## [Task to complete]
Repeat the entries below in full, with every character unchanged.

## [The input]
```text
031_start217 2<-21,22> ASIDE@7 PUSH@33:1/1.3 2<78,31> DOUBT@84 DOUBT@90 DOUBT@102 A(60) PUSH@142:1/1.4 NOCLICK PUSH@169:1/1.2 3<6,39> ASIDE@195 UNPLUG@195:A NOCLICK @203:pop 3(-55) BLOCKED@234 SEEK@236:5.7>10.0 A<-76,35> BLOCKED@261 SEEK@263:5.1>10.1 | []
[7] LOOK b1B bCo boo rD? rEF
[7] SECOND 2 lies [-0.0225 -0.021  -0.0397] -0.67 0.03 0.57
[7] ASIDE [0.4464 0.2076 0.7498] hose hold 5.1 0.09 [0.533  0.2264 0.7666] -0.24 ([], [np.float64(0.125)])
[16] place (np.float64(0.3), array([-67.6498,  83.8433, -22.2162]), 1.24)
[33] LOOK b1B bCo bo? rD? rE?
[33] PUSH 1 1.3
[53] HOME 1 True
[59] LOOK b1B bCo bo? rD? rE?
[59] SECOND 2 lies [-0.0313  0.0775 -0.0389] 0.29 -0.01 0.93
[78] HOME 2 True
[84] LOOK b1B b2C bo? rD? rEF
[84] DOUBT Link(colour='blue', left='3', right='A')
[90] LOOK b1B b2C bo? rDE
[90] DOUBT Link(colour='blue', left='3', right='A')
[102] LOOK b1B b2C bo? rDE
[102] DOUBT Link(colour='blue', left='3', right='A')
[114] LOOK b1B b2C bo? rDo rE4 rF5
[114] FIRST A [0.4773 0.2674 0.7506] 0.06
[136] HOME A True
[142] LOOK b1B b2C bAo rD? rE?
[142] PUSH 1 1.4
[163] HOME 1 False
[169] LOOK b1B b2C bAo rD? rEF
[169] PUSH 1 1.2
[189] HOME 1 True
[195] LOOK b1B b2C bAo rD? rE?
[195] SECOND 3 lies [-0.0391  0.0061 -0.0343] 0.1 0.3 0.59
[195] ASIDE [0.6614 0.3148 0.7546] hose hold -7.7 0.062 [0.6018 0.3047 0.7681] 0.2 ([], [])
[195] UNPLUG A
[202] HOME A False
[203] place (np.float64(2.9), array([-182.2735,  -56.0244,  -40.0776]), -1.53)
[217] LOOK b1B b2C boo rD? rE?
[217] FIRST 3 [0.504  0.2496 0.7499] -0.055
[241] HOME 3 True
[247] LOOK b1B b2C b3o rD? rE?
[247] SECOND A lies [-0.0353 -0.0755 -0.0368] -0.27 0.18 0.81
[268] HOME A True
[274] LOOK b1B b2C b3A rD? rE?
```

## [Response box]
```text
031_start217 2<-21,22> ASIDE@7 PUSH@33:1/1.3 2<78,31> DOUBT@84 DOUBT@90 DOUBT@102 A(60) PUSH@142:1/1.4 NOCLICK PUSH@169:1/1.2 3<6,39> ASIDE@195 UNPLUG@195:A NOCLICK @203:pop 3(-55) BLOCKED@234 SEEK@236:5.7>10.0 A<-76,35> BLOCKED@261 SEEK@263:5.1>10.1 | []
[7] LOOK b1B bCo boo rD? rEF
[7] SECOND 2 lies [-0.0225 -0.021  -0.0397] -0.67 0.03 0.57
[7] ASIDE [0.4464 0.2076 0.7498] hose hold 5.1 0.09 [0.533  0.2264 0.7666] -0.24 ([], [np.float64(0.125)])
[16] place (np.float64(0.3), array([-67.6498,  83.8433, -22.2162]), 1.24)
[33] LOOK b1B bCo bo? rD? rE?
[33] PUSH 1 1.3
[53] HOME 1 True
[59] LOOK b1B bCo bo? rD? rE?
[59] SECOND 2 lies [-0.0313  0.0775 -0.0389] 0.29 -0.01 0.93
[78] HOME 2 True
[84] LOOK b1B b2C bo? rD? rEF
[84] DOUBT Link(colour='blue', left='3', right='A')
[90] LOOK b1B b2C bo? rDE
[90] DOUBT Link(colour='blue', left='3', right='A')
[102] LOOK b1B b2C bo? rDE
[102] DOUBT Link(colour='blue', left='3', right='A')
[114] LOOK b1B b2C bo? rDo rE4 rF5
[114] FIRST A [0.4773 0.2674 0.7506] 0.06
[136] HOME A True
[142] LOOK b1B b2C bAo rD? rE?
[142] PUSH 1 1.4
[163] HOME 1 False
[169] LOOK b1B b2C bAo rD? rEF
[169] PUSH 1 1.2
[189] HOME 1 True
[195] LOOK b1B b2C bAo rD? rE?
[195] SECOND 3 lies [-0.0391  0.0061 -0.0343] 0.1 0.3 0.59
[195] ASIDE [0.6614 0.3148 0.7546] hose hold -7.7 0.062 [0.6018 0.3047 0.7681] 0.2 ([], [])
[195] UNPLUG A
[202] HOME A False
[203] place (np.float64(2.9), array([-182.2735,  -56.0244,  -40.0776]), -1.53)
[217] LOOK b1B b2C boo rD? rE?
[217] FIRST 3 [0.504  0.2496 0.7499] -0.055
[241] HOME 3 True
[247] LOOK b1B b2C b3o rD? rE?
[247] SECOND A lies [-0.0353 -0.0755 -0.0368] -0.27 0.18 0.81
[268] HOME A True
[274] LOOK b1B b2C b3A rD? rE?
```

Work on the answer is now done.